胡风对“现实主义创作精神和方法”持续深入的认识,与匈牙利马克思主义文学批评家卢卡契文艺观有深刻联系,这在他对“同路人”的思考上得到集中表现。因此,胡风文学批评局限又是以“自相矛盾”方式表现出来的。在近些年的“胡风文学批评”研究中,胡风并非真正“自我”和“有根”的话语方式颇受訾议。对于“胡风理论局限”的形成根源,更需要在对中国现代文学批评生成和发展流程上认识,更需要在对中国现代文学整体局限的思考中得到认识上的深化。

卢卡契批评理论;“同路人”;“理论局限”

一、对卢卡契批评理论的共鸣

在1940年代的左翼背景下,胡风对“世界观”与“创作方法”关系的思考,对“现实主义的创作精神和方法”的认识持续深入。一个十分典型的事例就是他与匈牙利马克思主义文学批评家卢卡契文艺观的联系,胡风后来因此而倍受批判。

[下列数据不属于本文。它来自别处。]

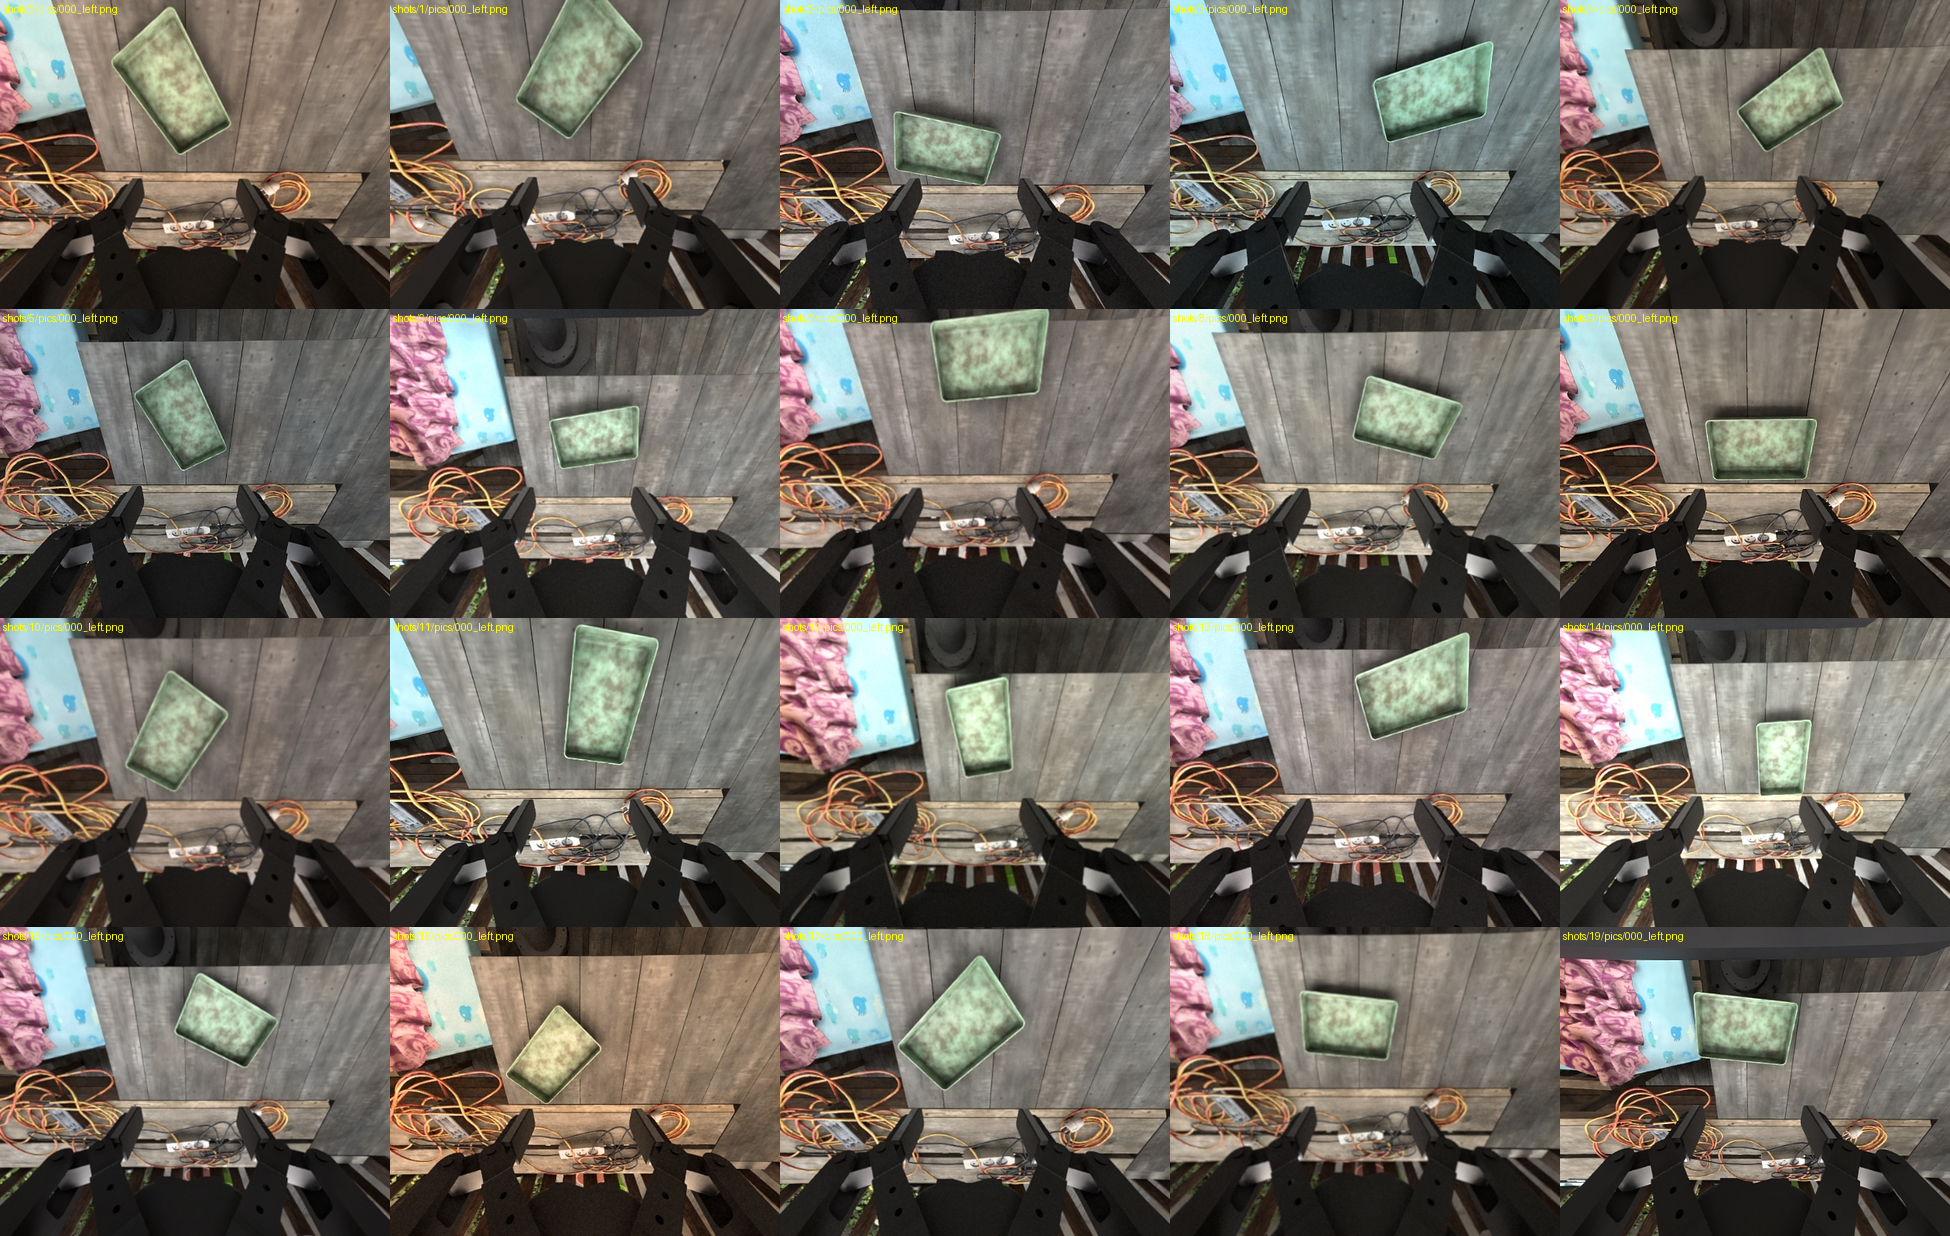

胡风与卢卡契联系的形成是有基础的,1934年他翻译了日本《唯物论研究》中的一篇《历史上的主观条件之意义》的文章,该文着眼于马克思主义关于上层建筑与经济基础相互作用关系的论述,重点介绍了恩格斯对经济决定论的批判和列宁对客观主义的批判,直接针对在对马克思主义认识和理解中仅仅依据唯物论形成的“客观主义”倾向,文章认为:“在承认主观条件是被客观前提所规定的这个唯物论的侧面,亦即唯物论的基础之上,还需要强调提出主观条件对客观前提具有能动作用这个辩证法的侧面,而客观主义恰恰与此相反,不能正确认识这种反作用,不理解在社会过程中主体因素的积极性。”文章还认为:“在认识论的领域里,应当运用辩证法,从认识和实践的关系中考察反映论的问题。”通过这篇文章的翻译,胡风在理论上第一次明确认识到,在对马克思主义的接受和运用中存在着认识论上的机械唯物论,他把这种倾向翻译为“客观主义”,与他1933年回国直接面对的左翼文学思潮相关,表现出与卢卡契文艺观得以发生联系的认识论基础。据艾晓明教授介绍:“卢卡契最早译成中文的文章就是批判自然主义的,文章刊载在1935年4月《译文》第2卷2期,题为《左拉和写实主义》,译者是孟十还。卢卡契在文中分析了左拉对待巴尔扎克、司汤达和福楼拜的态度,表明左拉的那种新的写实主义与他奉为文学前辈的现实主义是针锋相对的,指出这种区别在当时的苏联有着十分重要的理论意义。”“孟十还所译的卢卡契这篇文章有可能使胡风接触到卢卡契,因为同一期《译文》上也载有他的一篇译文(《屠格涅夫底生活之路》)。胡风同年9月为已出版一年的《译文》写过述评(《翻译工作与译文》),其中提及《译文》介绍过的作家论,包括论左拉的内容,当是指卢卡契。”此外,1936年胡风翻译了卢卡契的论文《小说的本质》(依据熊泽复六的日文译本),在《小说家》第1—2期连载。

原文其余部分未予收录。